Ульрор скрипнул зубами. Все, чего он хотел, чего хотел любой хало-гай — это участок, достаточно большой, чтобы прокормиться с него и оставить сыновьям в наследство; да добрую северянку в жены, ну и еще парочку смуглых островных девок греть постель; да еще случай насладиться той роскошью, которую имперцы принимали как данность: вино, плод своей земли, ванна, белый хлеб вместо ржаного каравая. Если бы бог империи дал ему все это, Ульрор даже поклонился бы ему прежде собственных суровых божеств.

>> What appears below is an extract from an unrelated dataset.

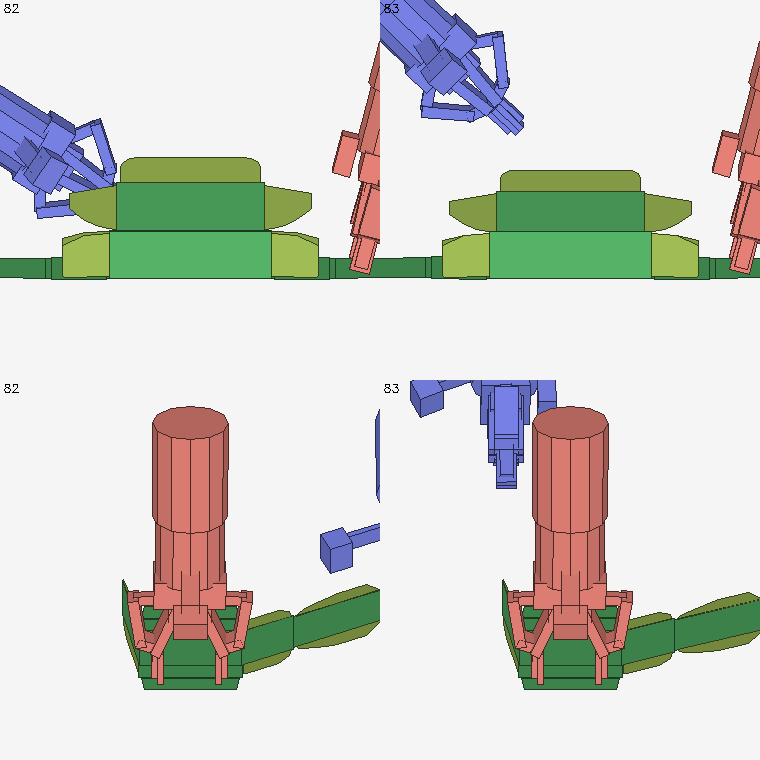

Но покуда Зигабен не совершит ошибки, ничего этого не будет. А Зигабен не имел привычки ошибаться.
Как пару дней назад, в небе хрипло крикнула чайка. В этот раз вождь халогаев сорвался от раздражения. Не успев подумать, он плавным движением вытянул стрелу из колчана, наложил и спустил тетиву. Ярость дридала его выстрелу силу. Птичий крик прервался. Чайка рухнула во Двор крепости. Ульрор мрачно проследил за ней взглядом. Жалкая вонючая тварь, подумал он.
— Хороший выстрел! — окликнул его один из воинов, подходя, чтобы подобрать птицу и отправить в общий котел.
— Стоять! — заорал внезапно Ульрор и ринулся вниз по лестнице. — Эта птица моя!
Воин воззрился на него, убежденный, что предводитель лишился ума.
В шатер Зигабена ворвался вестовой.
— Господин, — выдохнул он, не обращая внимания на злобный взор оторванного от завтрака генерала, — над главными воротами Сотевага висит знак перемирия!
Зигабен вскочил так поспешно, что перевернул складной столик, ринулся вслед за вестовым, чтобы самому узреть такое чудо.
И верно: над воротами свисал с копья белый щит.
— Струсили под конец, — предположил вестовой.
— Может быть, и так, — пробормотал Зигабен.
Непохоже на Ульрора сдаваться так позорно. Что за план мог придумать халогайский вождь? На стенах его не видели уже несколько дней. Может, он готовится к последней отчаянной вылазке, надеясь убить Зигабена и ввергнуть в смятение видессианскую армию?
Предвидя подобное, генерал приблизился к крепости только в сопровождении отряда щитоносцев — достаточно, чтобы вывести его живым, если халогаи пойдут в атаку.
— Ульрор? — крикнул Зигабен, подойдя достаточно близко. — Что ты мне хочешь сказать?
Но Ульрор не вышел к щиту перемирия. Его место занял костлявый седоволосый халогай. Он долго взирал на Зигабена в молчании, а потом спросил:
— Имперец, есть ли у тебя честь?
Зигабен пожал плечами.
— Если ты задаешь такой вопрос, поверишь ли ответу?
Невеселый смешок.
— Хорошо сказано. Пусть так. Сдержишь ли ты свое слово, отпустишь ли нас, коли мы сдадим тебе Сотеваг и доставим Ульрора?
Видессианский генерал едва удержался, чтобы не завопить от радости. В обмен на Ульрора он готов был сохранить жизнь нескольким сотням безликих варваров. Но Зигабен был слишком опытным игроком, чтобы выказывать нетерпение.
— Покажи мне Ульрора, — потребовал он, выдержав паузу, — чтобы я видел, что он у вас в плену.